20. Make simplified business use of a cell phone tax deduction rules permanent.

21. Replace the child and dependent care expense credit with an above the line deduction covering a comparable amount of such expenses.

22. Consolidate the educator expense deduction, the deduction for business expenses of reservists, performing artis and fee based government officials, the moving expense deduction, the student loan interest deduction, and the itemized deduction for employee business expenses into a single above the line deduction for employee business expenses in excess of $200 per year on a return for a single person or married filing separately return, and in excess of $400 per year on a return for a married couple filing jointly. Allow expenses required to maintain a license as a lawyer, doctor, engineer or other profession on this line for employed individuals and as a business expense for self-employed individuals.

23. End the deduction for tuition and fees, instead using education tax credits as the way to provide tax incentives for tuition and fee payments.

24. End the domestic production activities deduction (Section 199).

Equity Based Compensation

25. Compensation in the form of an ownership interests in a company in exchange for services, including carried interests in private equity funds, should have a zero basis and be taxed only when sold, without regard to its marketability, and then treated as ordinary earned income subject to self-employment taxation when sold. In publicly held companies, individuals owning stock received in exchange for services may elect to make a deemed sale of the stock and repurchase of the shares for the cash earned at any time.
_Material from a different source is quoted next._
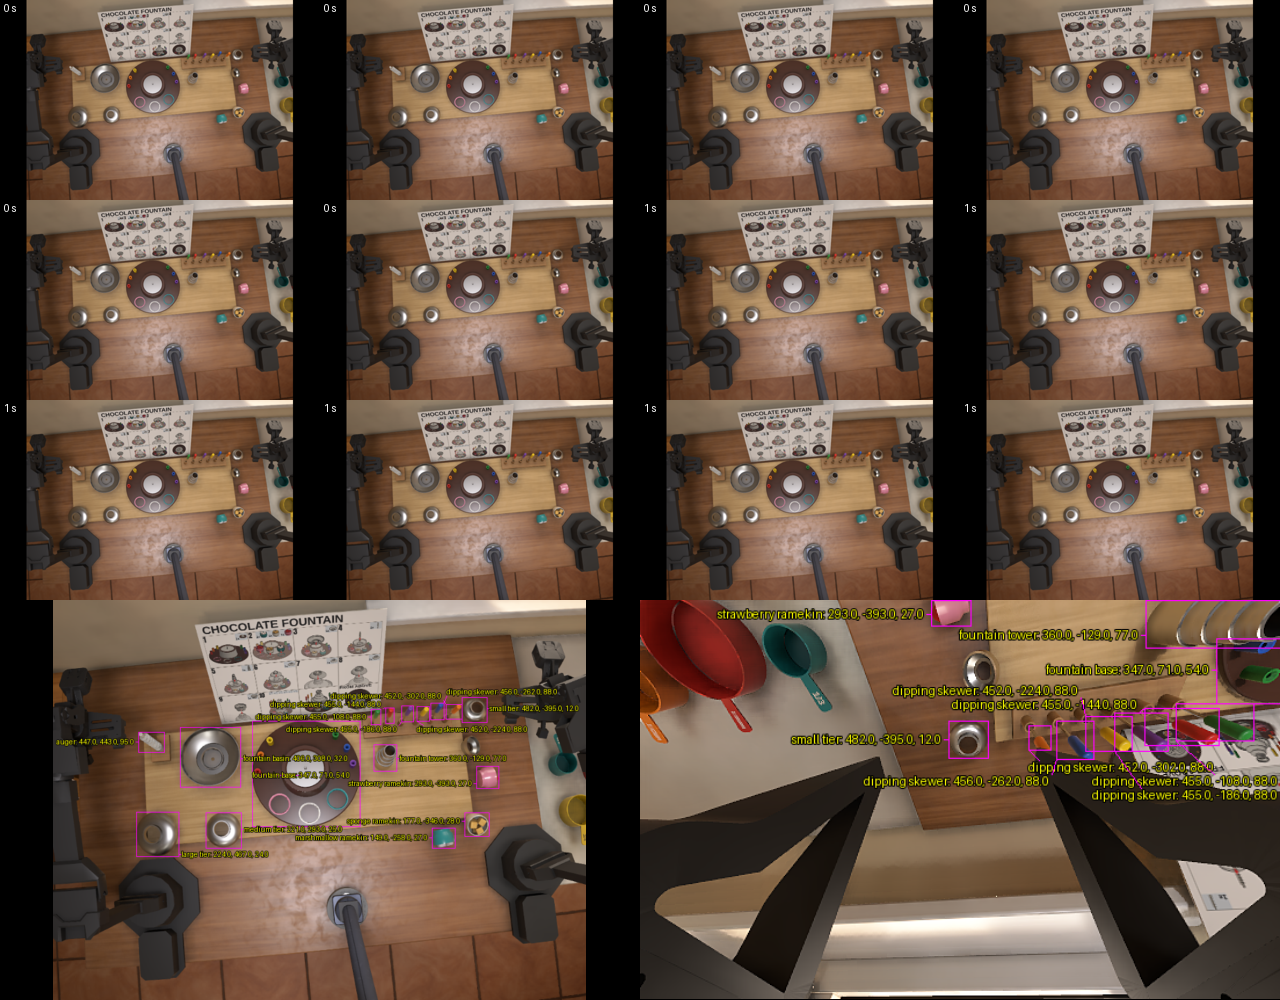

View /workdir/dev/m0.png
26. Compensation in the form of stock options in a company in exchange for services should be not be taxed when the option is exercised. At that point the stock should be treated as compensation in the form of an ownership interest in the company in exchange for services, except that it would have a basis equal to the exercise price of the option, rather than zero. Incentive stock option rules under current law and the AMT would be repealed for options issued after the effective date.

27. End the penalty tax on straight compensation in excess of $1,000,000 per year.

Adjust The Self-Employment Income Tax Base

28. Include tips earned in self-employment income rather than in wage and salary income. Thus, employers would not be required to withhold taxes for, or account for tips, other than to issue 1099s to employees for tips paid to the employer and then paid in turn to employees, rather than paid directly to employees.

29. Include K-1 income from all S corporations and partnerships in which the taxpayer is active in the business as self-employment income (except to the extent that it is unearned income).

30. Include royalties from creative works that one has authored in self-employment income.